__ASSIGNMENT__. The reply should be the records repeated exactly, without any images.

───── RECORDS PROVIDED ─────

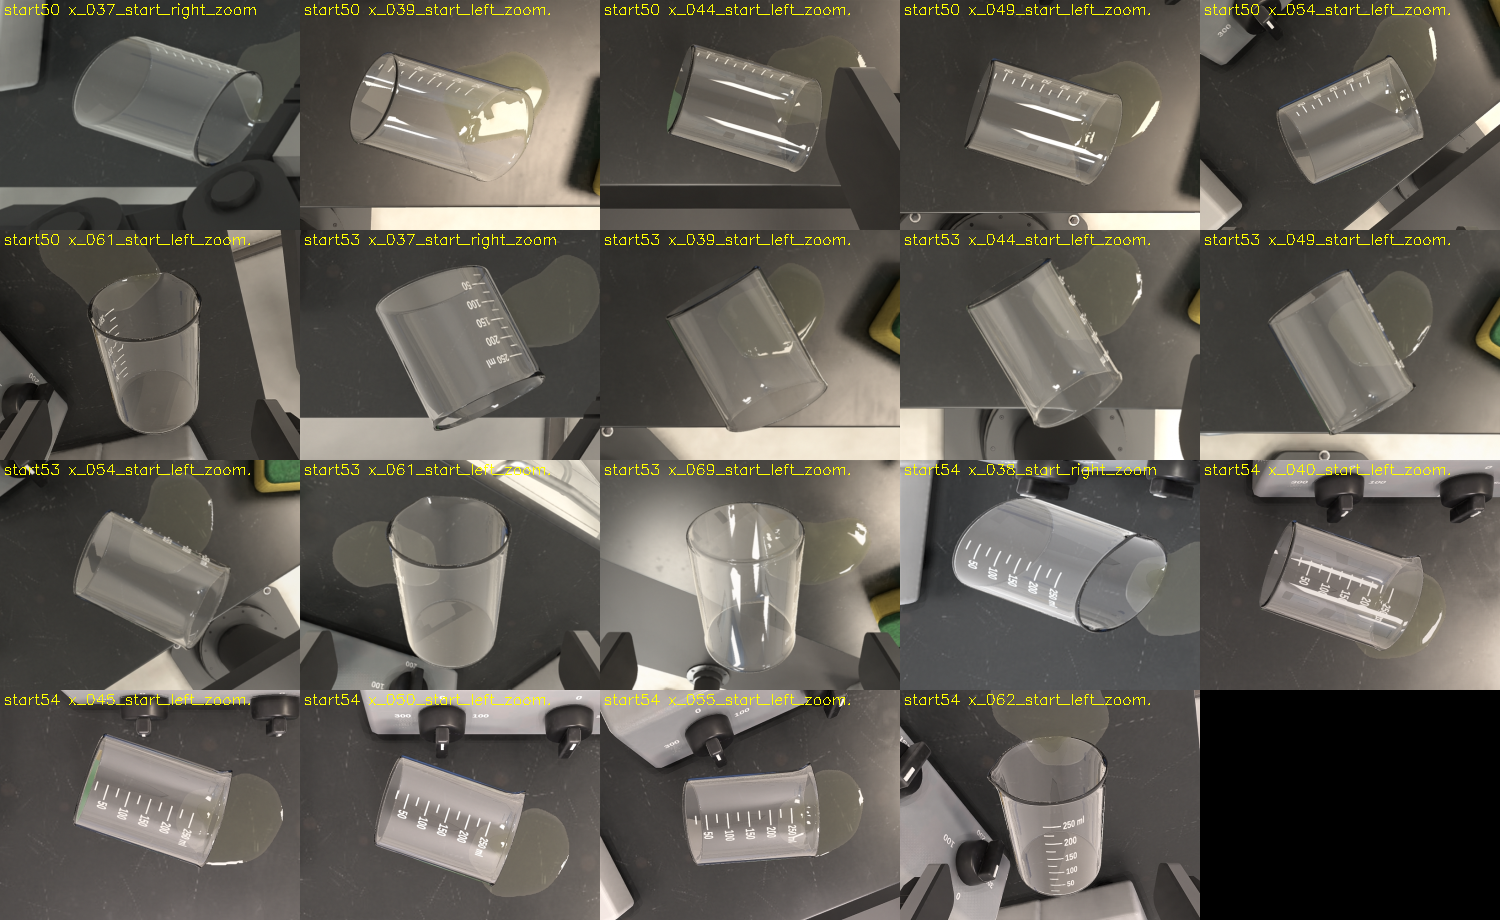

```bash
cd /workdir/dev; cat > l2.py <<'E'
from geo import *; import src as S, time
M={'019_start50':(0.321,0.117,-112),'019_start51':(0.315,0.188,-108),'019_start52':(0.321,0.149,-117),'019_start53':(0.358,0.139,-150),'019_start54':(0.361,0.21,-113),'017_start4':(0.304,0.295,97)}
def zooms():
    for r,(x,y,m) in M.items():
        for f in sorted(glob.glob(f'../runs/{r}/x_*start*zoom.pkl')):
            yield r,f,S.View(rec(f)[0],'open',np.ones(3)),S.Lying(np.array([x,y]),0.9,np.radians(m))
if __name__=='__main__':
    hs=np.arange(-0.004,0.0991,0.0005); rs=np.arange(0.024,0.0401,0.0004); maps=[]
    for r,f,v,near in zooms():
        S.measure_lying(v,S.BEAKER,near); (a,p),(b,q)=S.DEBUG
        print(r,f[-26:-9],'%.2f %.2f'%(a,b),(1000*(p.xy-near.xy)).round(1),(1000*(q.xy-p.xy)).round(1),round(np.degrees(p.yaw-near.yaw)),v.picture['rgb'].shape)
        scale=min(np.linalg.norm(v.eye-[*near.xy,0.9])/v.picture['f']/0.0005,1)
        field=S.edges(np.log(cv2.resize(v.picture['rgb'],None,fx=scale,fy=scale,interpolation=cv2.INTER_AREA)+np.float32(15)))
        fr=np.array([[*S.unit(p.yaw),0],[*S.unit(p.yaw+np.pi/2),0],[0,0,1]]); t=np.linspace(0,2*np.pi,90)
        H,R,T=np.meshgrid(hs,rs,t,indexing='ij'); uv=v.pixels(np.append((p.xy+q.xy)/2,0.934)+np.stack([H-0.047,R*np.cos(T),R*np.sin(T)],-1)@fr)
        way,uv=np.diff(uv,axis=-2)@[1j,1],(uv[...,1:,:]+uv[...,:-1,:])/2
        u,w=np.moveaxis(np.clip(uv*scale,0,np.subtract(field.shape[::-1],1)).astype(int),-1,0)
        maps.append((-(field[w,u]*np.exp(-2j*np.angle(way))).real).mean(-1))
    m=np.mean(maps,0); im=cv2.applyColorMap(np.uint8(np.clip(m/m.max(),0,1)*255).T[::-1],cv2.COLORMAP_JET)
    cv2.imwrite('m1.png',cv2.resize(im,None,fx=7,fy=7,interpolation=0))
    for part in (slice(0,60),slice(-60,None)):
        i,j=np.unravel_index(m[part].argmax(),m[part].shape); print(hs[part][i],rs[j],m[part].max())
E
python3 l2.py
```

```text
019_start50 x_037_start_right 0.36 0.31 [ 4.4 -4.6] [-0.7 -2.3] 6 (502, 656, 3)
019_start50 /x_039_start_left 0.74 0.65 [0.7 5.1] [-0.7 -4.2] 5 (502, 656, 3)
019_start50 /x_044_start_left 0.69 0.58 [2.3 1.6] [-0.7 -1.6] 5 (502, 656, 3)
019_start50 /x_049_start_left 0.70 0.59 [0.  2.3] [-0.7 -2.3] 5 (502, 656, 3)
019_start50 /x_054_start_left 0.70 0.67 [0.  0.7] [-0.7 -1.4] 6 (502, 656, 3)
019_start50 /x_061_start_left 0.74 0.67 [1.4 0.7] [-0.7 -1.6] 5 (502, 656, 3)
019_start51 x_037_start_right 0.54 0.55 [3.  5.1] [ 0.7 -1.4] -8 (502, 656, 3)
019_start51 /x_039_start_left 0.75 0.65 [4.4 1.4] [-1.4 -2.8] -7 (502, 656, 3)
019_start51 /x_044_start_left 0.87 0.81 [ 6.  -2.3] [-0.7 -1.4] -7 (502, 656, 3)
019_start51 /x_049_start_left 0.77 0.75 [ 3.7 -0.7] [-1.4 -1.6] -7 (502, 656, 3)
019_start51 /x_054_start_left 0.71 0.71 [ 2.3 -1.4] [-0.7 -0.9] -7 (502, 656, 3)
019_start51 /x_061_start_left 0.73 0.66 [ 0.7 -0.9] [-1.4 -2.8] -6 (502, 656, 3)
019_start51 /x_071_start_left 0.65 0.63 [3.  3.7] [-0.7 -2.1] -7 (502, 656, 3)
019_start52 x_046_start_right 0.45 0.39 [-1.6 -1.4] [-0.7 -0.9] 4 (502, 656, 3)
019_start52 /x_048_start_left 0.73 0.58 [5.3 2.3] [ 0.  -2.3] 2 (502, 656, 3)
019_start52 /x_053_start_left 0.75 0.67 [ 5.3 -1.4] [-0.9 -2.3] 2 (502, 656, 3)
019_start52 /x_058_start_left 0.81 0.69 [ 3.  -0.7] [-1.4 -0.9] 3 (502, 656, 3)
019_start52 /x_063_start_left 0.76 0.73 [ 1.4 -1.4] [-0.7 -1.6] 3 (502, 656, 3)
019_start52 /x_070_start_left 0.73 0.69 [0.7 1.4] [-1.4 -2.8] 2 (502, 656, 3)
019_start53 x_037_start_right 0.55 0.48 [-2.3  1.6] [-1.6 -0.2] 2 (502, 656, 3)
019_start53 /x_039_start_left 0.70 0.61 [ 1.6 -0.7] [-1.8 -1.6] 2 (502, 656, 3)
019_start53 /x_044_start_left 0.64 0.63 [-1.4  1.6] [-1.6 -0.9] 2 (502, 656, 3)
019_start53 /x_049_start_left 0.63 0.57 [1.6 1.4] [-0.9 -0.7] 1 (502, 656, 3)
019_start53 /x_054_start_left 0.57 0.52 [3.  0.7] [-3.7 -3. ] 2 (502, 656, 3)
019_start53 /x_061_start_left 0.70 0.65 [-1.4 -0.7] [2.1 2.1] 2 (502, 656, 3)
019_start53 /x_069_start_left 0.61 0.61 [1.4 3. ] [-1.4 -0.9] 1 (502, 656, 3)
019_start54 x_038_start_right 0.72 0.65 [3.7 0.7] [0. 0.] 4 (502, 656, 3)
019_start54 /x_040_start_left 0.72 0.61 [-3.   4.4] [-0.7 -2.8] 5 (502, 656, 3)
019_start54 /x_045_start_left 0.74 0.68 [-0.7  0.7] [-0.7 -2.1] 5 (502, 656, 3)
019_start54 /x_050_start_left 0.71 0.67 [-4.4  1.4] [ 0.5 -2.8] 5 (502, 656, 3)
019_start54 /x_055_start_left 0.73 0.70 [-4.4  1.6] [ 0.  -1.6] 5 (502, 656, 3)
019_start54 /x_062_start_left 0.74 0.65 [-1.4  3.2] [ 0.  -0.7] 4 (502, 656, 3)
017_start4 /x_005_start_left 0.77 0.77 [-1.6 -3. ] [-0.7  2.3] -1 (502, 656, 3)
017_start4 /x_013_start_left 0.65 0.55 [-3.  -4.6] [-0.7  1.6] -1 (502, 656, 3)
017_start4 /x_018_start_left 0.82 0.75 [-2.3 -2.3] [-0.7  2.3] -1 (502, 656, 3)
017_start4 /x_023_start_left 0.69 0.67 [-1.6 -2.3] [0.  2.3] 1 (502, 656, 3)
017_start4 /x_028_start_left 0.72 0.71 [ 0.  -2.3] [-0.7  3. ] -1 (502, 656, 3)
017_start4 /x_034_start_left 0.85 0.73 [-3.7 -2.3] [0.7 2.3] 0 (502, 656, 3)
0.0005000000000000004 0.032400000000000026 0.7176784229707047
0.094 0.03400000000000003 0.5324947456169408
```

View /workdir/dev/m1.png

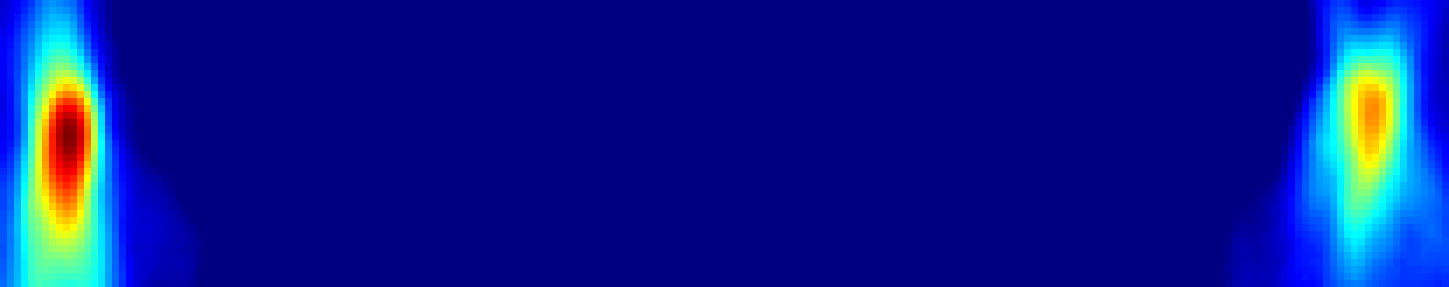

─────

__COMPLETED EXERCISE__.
```bash
cd /workdir/dev; cat > l2.py <<'E'
from geo import *; import src as S, time
M={'019_start50':(0.321,0.117,-112),'019_start51':(0.315,0.188,-108),'019_start52':(0.321,0.149,-117),'019_start53':(0.358,0.139,-150),'019_start54':(0.361,0.21,-113),'017_start4':(0.304,0.295,97)}
def zooms():
    for r,(x,y,m) in M.items():
        for f in sorted(glob.glob(f'../runs/{r}/x_*start*zoom.pkl')):
            yield r,f,S.View(rec(f)[0],'open',np.ones(3)),S.Lying(np.array([x,y]),0.9,np.radians(m))
if __name__=='__main__':
    hs=np.arange(-0.004,0.0991,0.0005); rs=np.arange(0.024,0.0401,0.0004); maps=[]
    for r,f,v,near in zooms():
        S.measure_lying(v,S.BEAKER,near); (a,p),(b,q)=S.DEBUG
        print(r,f[-26:-9],'%.2f %.2f'%(a,b),(1000*(p.xy-near.xy)).round(1),(1000*(q.xy-p.xy)).round(1),round(np.degrees(p.yaw-near.yaw)),v.picture['rgb'].shape)
        scale=min(np.linalg.norm(v.eye-[*near.xy,0.9])/v.picture['f']/0.0005,1)
        field=S.edges(np.log(cv2.resize(v.picture['rgb'],None,fx=scale,fy=scale,interpolation=cv2.INTER_AREA)+np.float32(15)))
        fr=np.array([[*S.unit(p.yaw),0],[*S.unit(p.yaw+np.pi/2),0],[0,0,1]]); t=np.linspace(0,2*np.pi,90)
        H,R,T=np.meshgrid(hs,rs,t,indexing='ij'); uv=v.pixels(np.append((p.xy+q.xy)/2,0.934)+np.stack([H-0.047,R*np.cos(T),R*np.sin(T)],-1)@fr)
        way,uv=np.diff(uv,axis=-2)@[1j,1],(uv[...,1:,:]+uv[...,:-1,:])/2
        u,w=np.moveaxis(np.clip(uv*scale,0,np.subtract(field.shape[::-1],1)).astype(int),-1,0)
        maps.append((-(field[w,u]*np.exp(-2j*np.angle(way))).real).mean(-1))
    m=np.mean(maps,0); im=cv2.applyColorMap(np.uint8(np.clip(m/m.max(),0,1)*255).T[::-1],cv2.COLORMAP_JET)
    cv2.imwrite('m1.png',cv2.resize(im,None,fx=7,fy=7,interpolation=0))
    for part in (slice(0,60),slice(-60,None)):
        i,j=np.unravel_index(m[part].argmax(),m[part].shape); print(hs[part][i],rs[j],m[part].max())
E
python3 l2.py
```

```text
019_start50 x_037_start_right 0.36 0.31 [ 4.4 -4.6] [-0.7 -2.3] 6 (502, 656, 3)
019_start50 /x_039_start_left 0.74 0.65 [0.7 5.1] [-0.7 -4.2] 5 (502, 656, 3)
019_start50 /x_044_start_left 0.69 0.58 [2.3 1.6] [-0.7 -1.6] 5 (502, 656, 3)
019_start50 /x_049_start_left 0.70 0.59 [0.  2.3] [-0.7 -2.3] 5 (502, 656, 3)
019_start50 /x_054_start_left 0.70 0.67 [0.  0.7] [-0.7 -1.4] 6 (502, 656, 3)
019_start50 /x_061_start_left 0.74 0.67 [1.4 0.7] [-0.7 -1.6] 5 (502, 656, 3)
019_start51 x_037_start_right 0.54 0.55 [3.  5.1] [ 0.7 -1.4] -8 (502, 656, 3)
019_start51 /x_039_start_left 0.75 0.65 [4.4 1.4] [-1.4 -2.8] -7 (502, 656, 3)
019_start51 /x_044_start_left 0.87 0.81 [ 6.  -2.3] [-0.7 -1.4] -7 (502, 656, 3)
019_start51 /x_049_start_left 0.77 0.75 [ 3.7 -0.7] [-1.4 -1.6] -7 (502, 656, 3)
019_start51 /x_054_start_left 0.71 0.71 [ 2.3 -1.4] [-0.7 -0.9] -7 (502, 656, 3)
019_start51 /x_061_start_left 0.73 0.66 [ 0.7 -0.9] [-1.4 -2.8] -6 (502, 656, 3)
019_start51 /x_071_start_left 0.65 0.63 [3.  3.7] [-0.7 -2.1] -7 (502, 656, 3)
019_start52 x_046_start_right 0.45 0.39 [-1.6 -1.4] [-0.7 -0.9] 4 (502, 656, 3)
019_start52 /x_048_start_left 0.73 0.58 [5.3 2.3] [ 0.  -2.3] 2 (502, 656, 3)
019_start52 /x_053_start_left 0.75 0.67 [ 5.3 -1.4] [-0.9 -2.3] 2 (502, 656, 3)
019_start52 /x_058_start_left 0.81 0.69 [ 3.  -0.7] [-1.4 -0.9] 3 (502, 656, 3)
019_start52 /x_063_start_left 0.76 0.73 [ 1.4 -1.4] [-0.7 -1.6] 3 (502, 656, 3)
019_start52 /x_070_start_left 0.73 0.69 [0.7 1.4] [-1.4 -2.8] 2 (502, 656, 3)
019_start53 x_037_start_right 0.55 0.48 [-2.3  1.6] [-1.6 -0.2] 2 (502, 656, 3)
019_start53 /x_039_start_left 0.70 0.61 [ 1.6 -0.7] [-1.8 -1.6] 2 (502, 656, 3)
019_start53 /x_044_start_left 0.64 0.63 [-1.4  1.6] [-1.6 -0.9] 2 (502, 656, 3)
019_start53 /x_049_start_left 0.63 0.57 [1.6 1.4] [-0.9 -0.7] 1 (502, 656, 3)
019_start53 /x_054_start_left 0.57 0.52 [3.  0.7] [-3.7 -3. ] 2 (502, 656, 3)
019_start53 /x_061_start_left 0.70 0.65 [-1.4 -0.7] [2.1 2.1] 2 (502, 656, 3)
019_start53 /x_069_start_left 0.61 0.61 [1.4 3. ] [-1.4 -0.9] 1 (502, 656, 3)
019_start54 x_038_start_right 0.72 0.65 [3.7 0.7] [0. 0.] 4 (502, 656, 3)
019_start54 /x_040_start_left 0.72 0.61 [-3.   4.4] [-0.7 -2.8] 5 (502, 656, 3)
019_start54 /x_045_start_left 0.74 0.68 [-0.7  0.7] [-0.7 -2.1] 5 (502, 656, 3)
019_start54 /x_050_start_left 0.71 0.67 [-4.4  1.4] [ 0.5 -2.8] 5 (502, 656, 3)
019_start54 /x_055_start_left 0.73 0.70 [-4.4  1.6] [ 0.  -1.6] 5 (502, 656, 3)
019_start54 /x_062_start_left 0.74 0.65 [-1.4  3.2] [ 0.  -0.7] 4 (502, 656, 3)
017_start4 /x_005_start_left 0.77 0.77 [-1.6 -3. ] [-0.7  2.3] -1 (502, 656, 3)
017_start4 /x_013_start_left 0.65 0.55 [-3.  -4.6] [-0.7  1.6] -1 (502, 656, 3)
017_start4 /x_018_start_left 0.82 0.75 [-2.3 -2.3] [-0.7  2.3] -1 (502, 656, 3)
017_start4 /x_023_start_left 0.69 0.67 [-1.6 -2.3] [0.  2.3] 1 (502, 656, 3)
017_start4 /x_028_start_left 0.72 0.71 [ 0.  -2.3] [-0.7  3. ] -1 (502, 656, 3)
017_start4 /x_034_start_left 0.85 0.73 [-3.7 -2.3] [0.7 2.3] 0 (502, 656, 3)
0.0005000000000000004 0.032400000000000026 0.7176784229707047
0.094 0.03400000000000003 0.5324947456169408
```

View /workdir/dev/m1.png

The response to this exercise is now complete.